Nous avons consacré une matinée à
aménager le « jardins des gringos », autour de notre cabane. Chacun
est venu avec des graines et quelques plantounes à transplanter – papayer,
bananier, caïmitier, canne à sucre, tabac, datura, fruits et fleurs aux noms
musicaux de yurangmis, maïkiua, cucuch.
Une fois les plantations et les
boutures terminées, tous les membres de la communauté ont pris un long moment
pour nettoyer la terre. Cette nuit-là, une petite mygale est venue creuser son
terrier le long de l’un des piliers de la cabane ; nous lui avons par la
suite donné chaque soir un grillon, pour que l’endroit lui plaise et qu’elle
décide d’y rester. Un singe nocturne dort dans l’un des arbres qui ombrage le
jardin. À lui nous avons proposé des bananes, mais qui ont pour l’instant été snobées.
Je n’y retourne qu’en juin
prochain, mais n’hésitez pas à y aller sans moi d’ici là pour entretenir le
jardin. L’un des visiteurs de cette année – Pierre Ferron – est guide professionnel et vit en Equateur. Vous
pouvez le contacter pour qu’il vous accompagne.
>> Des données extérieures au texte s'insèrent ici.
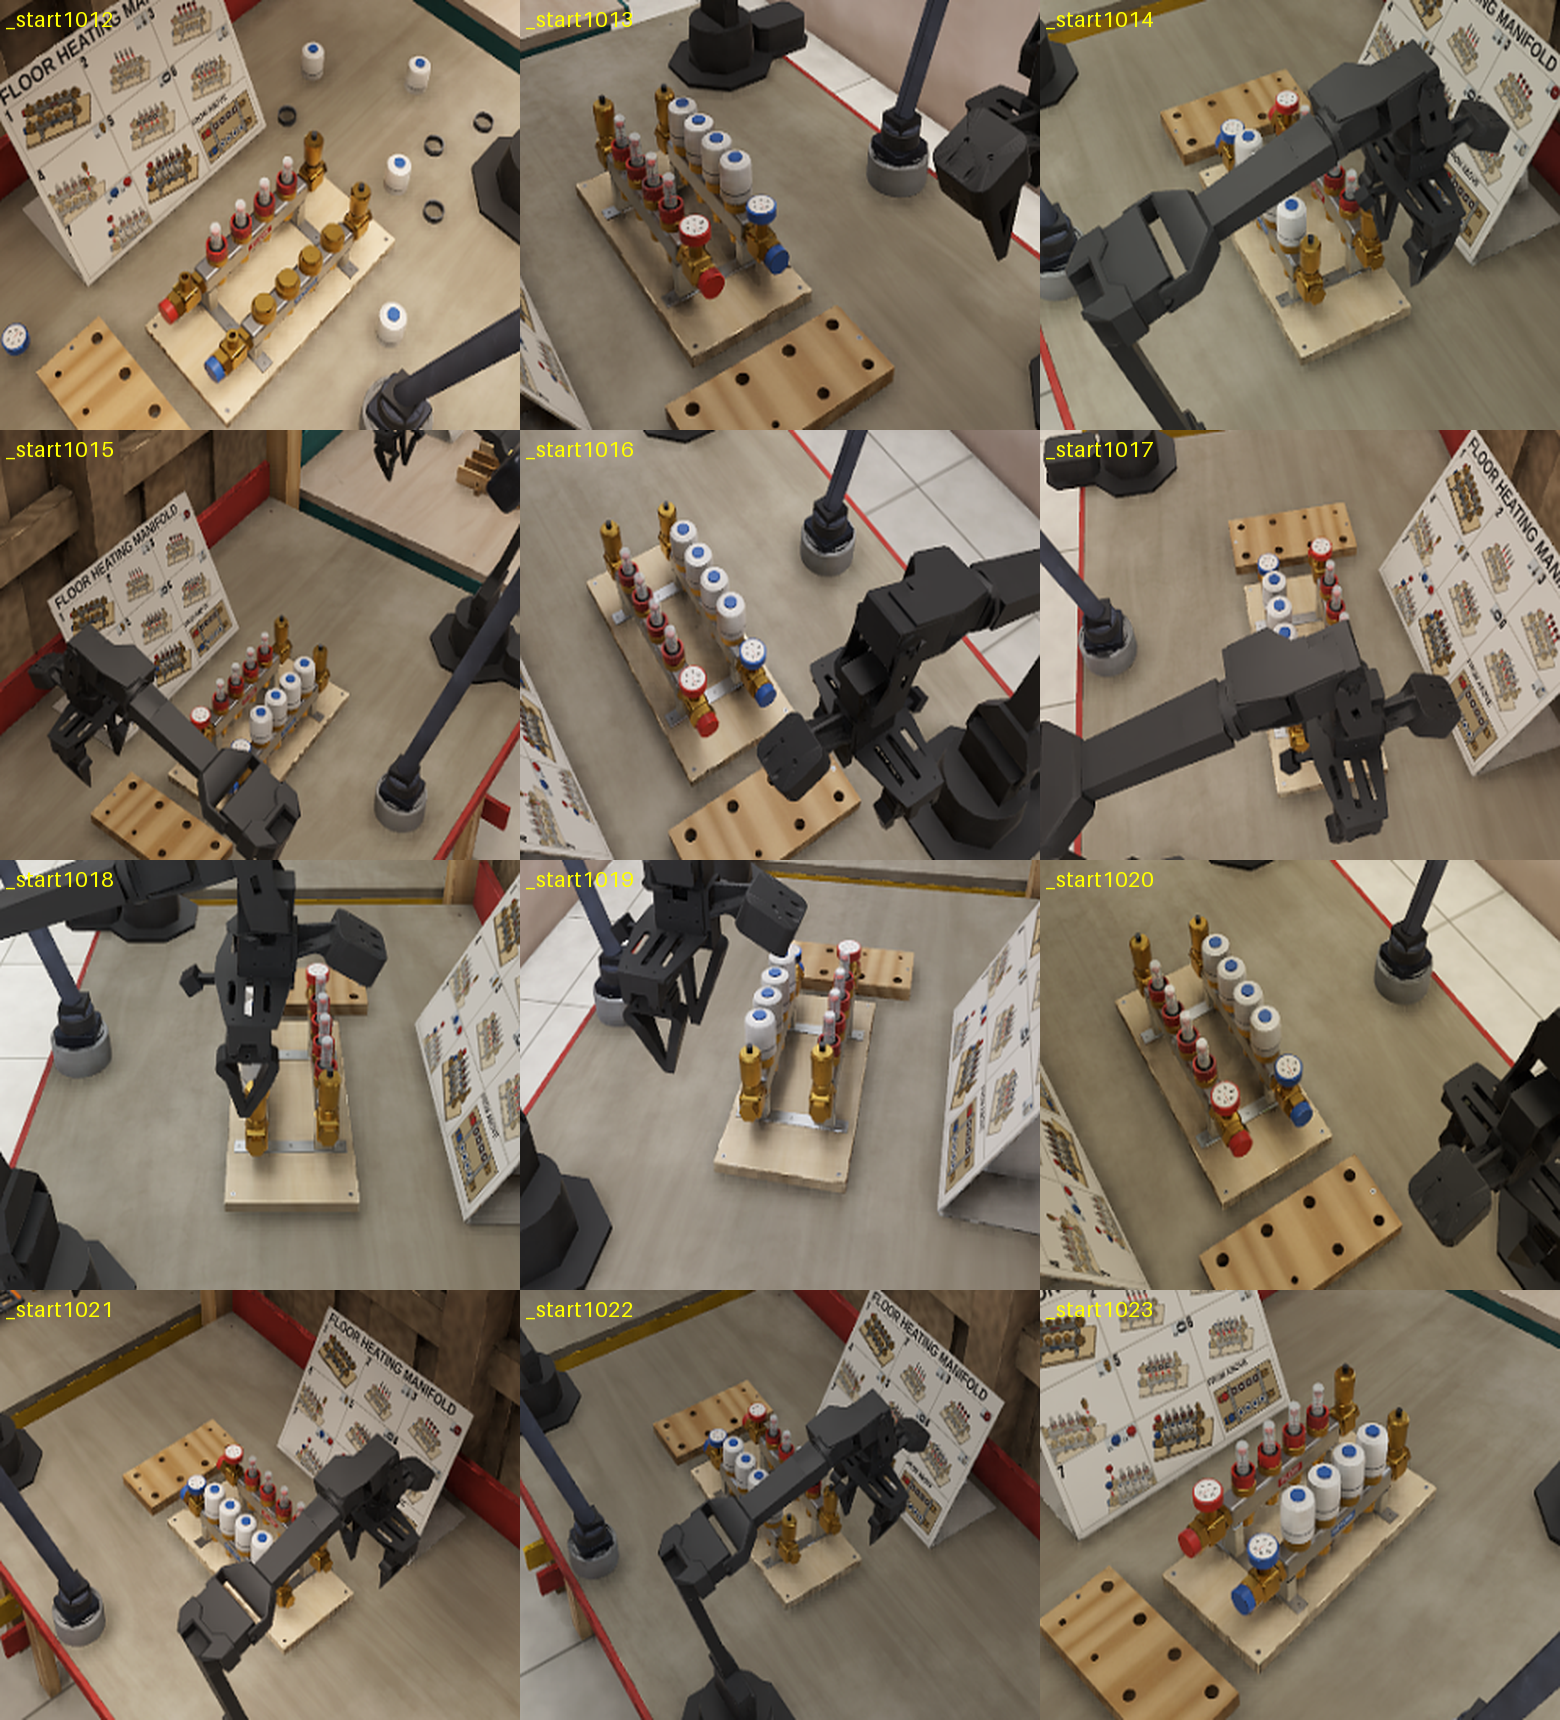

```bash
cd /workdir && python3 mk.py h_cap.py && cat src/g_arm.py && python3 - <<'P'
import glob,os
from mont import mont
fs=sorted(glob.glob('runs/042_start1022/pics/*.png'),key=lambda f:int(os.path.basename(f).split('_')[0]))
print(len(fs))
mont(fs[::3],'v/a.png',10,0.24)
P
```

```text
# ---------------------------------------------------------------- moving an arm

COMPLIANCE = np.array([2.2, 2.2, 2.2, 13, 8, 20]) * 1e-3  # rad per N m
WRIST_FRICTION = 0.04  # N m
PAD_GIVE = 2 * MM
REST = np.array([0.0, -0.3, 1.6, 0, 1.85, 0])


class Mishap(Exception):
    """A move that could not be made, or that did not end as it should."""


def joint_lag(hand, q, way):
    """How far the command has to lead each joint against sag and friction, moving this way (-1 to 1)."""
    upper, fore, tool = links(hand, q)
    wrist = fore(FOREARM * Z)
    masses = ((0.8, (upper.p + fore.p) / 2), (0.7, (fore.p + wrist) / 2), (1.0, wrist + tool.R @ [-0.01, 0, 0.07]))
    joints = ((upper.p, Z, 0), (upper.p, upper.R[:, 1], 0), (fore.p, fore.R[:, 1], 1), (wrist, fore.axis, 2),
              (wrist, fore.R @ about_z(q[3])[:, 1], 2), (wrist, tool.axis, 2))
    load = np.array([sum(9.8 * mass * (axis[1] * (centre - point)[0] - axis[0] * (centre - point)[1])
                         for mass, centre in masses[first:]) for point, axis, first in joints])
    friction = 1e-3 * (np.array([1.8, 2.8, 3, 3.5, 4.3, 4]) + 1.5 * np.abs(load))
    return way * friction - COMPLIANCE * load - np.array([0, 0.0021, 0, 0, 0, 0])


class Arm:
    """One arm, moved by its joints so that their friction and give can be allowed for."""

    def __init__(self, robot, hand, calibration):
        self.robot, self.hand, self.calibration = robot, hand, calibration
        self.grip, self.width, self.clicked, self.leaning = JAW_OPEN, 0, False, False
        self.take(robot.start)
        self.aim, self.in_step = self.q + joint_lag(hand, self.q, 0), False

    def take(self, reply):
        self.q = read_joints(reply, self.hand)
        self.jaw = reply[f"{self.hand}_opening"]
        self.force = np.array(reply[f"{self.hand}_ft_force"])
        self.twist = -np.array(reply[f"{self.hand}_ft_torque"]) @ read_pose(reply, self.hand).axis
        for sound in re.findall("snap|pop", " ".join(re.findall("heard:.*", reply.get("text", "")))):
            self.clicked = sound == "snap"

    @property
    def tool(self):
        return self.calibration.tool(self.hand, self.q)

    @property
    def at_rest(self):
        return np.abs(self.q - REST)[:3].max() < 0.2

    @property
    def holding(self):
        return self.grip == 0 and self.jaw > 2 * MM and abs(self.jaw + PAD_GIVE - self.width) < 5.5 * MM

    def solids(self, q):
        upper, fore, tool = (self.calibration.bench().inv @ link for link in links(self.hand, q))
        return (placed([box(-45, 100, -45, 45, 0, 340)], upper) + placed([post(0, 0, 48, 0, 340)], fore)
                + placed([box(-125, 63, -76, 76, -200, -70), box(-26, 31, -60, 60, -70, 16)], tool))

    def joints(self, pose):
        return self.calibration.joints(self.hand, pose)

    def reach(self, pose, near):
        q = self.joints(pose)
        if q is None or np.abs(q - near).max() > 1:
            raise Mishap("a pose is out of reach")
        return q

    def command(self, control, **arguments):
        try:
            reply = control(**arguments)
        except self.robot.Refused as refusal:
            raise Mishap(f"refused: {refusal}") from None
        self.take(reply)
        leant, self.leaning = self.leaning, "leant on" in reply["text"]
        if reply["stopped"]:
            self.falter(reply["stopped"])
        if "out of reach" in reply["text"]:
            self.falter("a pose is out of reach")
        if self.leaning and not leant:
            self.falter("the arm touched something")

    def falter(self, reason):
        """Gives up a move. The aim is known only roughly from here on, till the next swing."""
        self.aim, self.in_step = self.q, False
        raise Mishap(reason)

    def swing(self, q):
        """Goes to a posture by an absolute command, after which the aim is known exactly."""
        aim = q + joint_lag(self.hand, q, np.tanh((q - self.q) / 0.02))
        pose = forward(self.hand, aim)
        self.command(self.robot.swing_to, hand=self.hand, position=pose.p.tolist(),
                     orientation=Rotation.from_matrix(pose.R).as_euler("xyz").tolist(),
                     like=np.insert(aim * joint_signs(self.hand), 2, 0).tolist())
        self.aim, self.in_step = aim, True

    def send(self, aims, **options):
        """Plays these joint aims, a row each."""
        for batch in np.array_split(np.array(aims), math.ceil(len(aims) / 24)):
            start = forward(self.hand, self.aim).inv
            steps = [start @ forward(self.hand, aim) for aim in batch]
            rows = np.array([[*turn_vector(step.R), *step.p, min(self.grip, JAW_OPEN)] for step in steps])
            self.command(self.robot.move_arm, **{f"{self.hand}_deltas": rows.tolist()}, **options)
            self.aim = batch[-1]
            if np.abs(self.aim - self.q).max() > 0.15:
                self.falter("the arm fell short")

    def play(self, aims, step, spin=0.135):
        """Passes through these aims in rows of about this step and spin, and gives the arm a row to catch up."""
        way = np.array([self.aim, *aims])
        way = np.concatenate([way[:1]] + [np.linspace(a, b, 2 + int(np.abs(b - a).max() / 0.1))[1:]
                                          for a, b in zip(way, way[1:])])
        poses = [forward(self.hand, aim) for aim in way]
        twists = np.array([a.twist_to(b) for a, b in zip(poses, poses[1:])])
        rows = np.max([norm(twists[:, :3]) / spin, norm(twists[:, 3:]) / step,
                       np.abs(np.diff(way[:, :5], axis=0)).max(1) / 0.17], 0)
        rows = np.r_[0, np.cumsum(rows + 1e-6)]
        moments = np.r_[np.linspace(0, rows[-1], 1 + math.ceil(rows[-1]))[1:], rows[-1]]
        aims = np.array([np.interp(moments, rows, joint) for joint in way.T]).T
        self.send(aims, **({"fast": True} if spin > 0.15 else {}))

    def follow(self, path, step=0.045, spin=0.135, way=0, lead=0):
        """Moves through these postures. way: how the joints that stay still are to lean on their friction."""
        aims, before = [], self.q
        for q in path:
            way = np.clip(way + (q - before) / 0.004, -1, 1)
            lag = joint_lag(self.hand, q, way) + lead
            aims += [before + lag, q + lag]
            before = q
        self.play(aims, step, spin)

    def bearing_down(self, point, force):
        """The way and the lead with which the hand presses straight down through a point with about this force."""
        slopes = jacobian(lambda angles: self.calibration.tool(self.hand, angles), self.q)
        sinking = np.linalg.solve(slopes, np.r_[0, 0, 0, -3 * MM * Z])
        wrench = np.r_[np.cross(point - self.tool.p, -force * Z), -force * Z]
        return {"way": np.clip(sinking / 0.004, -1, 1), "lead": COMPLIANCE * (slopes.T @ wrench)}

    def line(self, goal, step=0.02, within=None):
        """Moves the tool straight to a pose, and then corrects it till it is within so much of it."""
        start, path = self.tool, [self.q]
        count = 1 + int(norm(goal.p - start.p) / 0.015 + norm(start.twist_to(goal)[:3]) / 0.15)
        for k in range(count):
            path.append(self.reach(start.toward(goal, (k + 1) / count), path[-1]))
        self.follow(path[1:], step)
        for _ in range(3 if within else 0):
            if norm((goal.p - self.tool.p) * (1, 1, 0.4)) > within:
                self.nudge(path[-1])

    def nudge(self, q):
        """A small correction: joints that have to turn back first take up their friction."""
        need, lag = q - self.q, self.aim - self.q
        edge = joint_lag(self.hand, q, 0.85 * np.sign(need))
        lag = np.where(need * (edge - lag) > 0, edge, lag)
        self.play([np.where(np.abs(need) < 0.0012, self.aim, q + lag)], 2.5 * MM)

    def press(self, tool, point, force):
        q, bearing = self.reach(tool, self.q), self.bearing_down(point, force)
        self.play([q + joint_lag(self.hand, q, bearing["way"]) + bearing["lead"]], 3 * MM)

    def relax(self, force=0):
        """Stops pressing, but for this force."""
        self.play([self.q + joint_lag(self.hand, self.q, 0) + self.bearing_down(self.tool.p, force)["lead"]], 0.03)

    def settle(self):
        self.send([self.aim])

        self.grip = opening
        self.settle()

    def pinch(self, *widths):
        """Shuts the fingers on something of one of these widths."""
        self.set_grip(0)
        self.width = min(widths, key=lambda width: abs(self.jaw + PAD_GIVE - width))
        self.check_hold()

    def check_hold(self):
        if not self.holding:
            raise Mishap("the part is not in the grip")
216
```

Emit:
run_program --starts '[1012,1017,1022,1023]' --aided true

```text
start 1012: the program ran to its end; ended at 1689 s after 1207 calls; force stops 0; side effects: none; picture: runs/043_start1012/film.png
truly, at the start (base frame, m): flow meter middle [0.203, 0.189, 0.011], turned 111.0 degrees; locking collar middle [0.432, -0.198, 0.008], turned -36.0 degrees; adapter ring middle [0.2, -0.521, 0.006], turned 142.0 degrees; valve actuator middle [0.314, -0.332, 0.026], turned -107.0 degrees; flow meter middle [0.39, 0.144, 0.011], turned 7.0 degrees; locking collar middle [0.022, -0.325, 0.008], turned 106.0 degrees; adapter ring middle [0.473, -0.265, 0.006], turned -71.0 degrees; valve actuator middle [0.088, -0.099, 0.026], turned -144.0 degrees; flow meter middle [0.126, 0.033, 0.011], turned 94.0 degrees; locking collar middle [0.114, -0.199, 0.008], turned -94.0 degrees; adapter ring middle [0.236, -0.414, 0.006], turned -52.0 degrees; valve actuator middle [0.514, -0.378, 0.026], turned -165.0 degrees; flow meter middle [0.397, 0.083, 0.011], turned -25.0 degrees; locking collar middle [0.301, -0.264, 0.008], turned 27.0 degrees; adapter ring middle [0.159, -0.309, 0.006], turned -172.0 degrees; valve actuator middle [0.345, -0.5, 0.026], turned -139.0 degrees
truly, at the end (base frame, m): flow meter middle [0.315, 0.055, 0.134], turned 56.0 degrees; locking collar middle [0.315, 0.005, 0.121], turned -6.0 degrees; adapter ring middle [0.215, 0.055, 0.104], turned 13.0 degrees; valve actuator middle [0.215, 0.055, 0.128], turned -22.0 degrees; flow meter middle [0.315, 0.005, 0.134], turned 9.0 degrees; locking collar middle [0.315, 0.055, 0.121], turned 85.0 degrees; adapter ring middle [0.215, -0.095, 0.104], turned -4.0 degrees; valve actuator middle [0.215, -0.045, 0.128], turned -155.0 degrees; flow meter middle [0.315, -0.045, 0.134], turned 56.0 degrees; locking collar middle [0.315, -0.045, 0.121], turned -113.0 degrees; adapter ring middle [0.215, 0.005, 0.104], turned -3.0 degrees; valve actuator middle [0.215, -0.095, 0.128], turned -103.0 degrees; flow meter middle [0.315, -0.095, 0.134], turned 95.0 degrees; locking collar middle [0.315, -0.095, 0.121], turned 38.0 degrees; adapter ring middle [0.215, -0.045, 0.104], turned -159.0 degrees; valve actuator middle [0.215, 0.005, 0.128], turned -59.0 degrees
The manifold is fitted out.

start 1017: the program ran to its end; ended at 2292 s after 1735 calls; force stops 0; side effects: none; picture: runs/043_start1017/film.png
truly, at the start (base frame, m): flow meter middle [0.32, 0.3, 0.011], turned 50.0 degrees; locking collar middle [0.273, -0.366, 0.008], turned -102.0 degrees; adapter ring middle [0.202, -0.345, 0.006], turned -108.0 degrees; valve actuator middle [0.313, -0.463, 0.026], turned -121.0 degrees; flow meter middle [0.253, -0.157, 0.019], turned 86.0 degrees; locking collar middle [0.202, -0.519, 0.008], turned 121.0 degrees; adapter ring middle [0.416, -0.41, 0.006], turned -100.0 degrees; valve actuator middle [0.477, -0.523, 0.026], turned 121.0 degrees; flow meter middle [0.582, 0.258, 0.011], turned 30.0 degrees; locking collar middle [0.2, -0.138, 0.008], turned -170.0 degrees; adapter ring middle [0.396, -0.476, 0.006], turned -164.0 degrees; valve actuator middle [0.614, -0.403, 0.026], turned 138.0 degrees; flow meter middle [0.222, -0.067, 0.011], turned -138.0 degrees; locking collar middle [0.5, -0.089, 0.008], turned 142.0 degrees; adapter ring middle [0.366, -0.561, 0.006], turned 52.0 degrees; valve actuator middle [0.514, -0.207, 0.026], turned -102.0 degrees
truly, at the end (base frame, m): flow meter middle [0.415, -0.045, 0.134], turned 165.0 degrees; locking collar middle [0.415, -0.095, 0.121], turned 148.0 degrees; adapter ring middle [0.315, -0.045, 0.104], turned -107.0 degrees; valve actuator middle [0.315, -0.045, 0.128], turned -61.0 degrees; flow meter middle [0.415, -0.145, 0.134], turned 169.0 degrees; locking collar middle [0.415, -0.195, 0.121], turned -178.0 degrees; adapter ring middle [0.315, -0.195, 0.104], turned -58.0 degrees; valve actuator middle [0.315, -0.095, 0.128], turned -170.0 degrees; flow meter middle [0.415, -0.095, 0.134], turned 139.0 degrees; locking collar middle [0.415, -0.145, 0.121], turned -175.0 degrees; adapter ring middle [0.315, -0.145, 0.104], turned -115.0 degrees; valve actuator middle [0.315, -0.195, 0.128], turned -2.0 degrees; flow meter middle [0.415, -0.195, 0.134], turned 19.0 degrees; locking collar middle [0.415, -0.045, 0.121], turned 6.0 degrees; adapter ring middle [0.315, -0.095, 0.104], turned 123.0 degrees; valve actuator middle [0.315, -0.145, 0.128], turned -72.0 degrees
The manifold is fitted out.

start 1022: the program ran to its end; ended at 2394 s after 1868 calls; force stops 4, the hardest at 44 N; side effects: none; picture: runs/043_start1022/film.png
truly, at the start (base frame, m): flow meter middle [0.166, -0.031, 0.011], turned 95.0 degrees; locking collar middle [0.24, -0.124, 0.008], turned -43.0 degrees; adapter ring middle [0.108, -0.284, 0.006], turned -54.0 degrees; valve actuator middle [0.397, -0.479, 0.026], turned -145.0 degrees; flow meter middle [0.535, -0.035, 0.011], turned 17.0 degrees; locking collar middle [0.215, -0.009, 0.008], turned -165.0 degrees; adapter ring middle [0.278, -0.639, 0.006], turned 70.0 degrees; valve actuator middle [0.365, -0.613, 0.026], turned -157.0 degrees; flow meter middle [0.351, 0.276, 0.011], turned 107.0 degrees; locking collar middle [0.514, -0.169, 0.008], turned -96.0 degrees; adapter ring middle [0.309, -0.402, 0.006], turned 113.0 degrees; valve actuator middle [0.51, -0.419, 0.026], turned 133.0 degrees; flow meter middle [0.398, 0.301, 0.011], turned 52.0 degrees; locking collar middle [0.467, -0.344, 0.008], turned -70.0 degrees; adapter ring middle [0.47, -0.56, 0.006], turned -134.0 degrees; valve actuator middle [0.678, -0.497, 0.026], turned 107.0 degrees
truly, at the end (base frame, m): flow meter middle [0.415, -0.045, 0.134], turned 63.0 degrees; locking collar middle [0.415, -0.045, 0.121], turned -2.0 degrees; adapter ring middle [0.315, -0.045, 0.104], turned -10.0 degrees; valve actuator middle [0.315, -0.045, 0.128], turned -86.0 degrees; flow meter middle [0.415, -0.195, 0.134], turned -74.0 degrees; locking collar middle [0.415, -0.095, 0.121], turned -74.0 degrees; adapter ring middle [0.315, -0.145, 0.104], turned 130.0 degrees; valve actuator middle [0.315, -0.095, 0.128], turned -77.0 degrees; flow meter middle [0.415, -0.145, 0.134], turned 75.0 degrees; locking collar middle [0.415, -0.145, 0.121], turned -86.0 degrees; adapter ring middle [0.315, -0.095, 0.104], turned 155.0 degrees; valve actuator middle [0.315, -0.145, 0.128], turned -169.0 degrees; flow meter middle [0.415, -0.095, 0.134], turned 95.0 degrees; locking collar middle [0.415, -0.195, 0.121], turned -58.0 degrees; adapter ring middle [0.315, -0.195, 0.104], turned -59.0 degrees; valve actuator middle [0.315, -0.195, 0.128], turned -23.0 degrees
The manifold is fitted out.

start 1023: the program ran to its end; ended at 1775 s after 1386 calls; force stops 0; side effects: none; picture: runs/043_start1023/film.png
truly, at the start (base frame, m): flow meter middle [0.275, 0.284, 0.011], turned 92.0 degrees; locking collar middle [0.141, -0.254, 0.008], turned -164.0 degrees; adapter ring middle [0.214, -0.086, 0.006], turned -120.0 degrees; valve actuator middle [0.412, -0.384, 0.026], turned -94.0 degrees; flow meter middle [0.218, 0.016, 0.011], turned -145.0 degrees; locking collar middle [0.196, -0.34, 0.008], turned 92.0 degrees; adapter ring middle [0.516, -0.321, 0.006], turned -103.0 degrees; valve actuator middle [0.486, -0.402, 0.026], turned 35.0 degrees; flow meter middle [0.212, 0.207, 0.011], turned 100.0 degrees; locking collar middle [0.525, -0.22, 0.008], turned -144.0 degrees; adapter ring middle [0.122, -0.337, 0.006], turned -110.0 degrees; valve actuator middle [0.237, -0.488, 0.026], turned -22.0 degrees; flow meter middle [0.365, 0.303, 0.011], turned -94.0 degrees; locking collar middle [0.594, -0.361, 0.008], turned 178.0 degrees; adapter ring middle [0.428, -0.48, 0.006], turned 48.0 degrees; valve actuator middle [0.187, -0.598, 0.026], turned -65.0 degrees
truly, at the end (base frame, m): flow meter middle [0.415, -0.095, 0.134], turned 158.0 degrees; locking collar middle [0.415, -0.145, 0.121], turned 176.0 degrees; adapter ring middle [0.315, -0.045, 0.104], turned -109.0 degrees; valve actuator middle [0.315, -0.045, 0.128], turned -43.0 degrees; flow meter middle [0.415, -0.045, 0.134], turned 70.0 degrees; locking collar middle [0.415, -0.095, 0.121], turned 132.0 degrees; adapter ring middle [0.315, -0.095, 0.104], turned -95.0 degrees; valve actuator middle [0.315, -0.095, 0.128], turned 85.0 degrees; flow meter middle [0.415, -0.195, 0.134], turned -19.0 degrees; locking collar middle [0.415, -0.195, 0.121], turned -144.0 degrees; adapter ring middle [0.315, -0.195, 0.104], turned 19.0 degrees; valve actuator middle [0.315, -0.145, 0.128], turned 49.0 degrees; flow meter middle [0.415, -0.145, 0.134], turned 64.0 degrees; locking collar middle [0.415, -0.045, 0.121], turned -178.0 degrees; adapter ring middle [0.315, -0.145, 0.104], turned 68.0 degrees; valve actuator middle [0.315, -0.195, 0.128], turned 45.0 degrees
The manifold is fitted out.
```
J’ai par ailleurs commencé à
discuter avec les membres des communautés voisines pour voir comment les
impliquer dans ce projet de tourisme, des fois qu’il fonctionne. La communauté
de Shuinmamu dispose par exemple de trois lagunes peuplées de caïmans et
d’hoatzins, que nous pourrions visiter en pirogue à rame moyennant un droit
d’entrée. Tout ça n’empêchera pas les pétroliers d’entrer, mais bon, il faut
bien se donner l’illusion de faire quelque chose.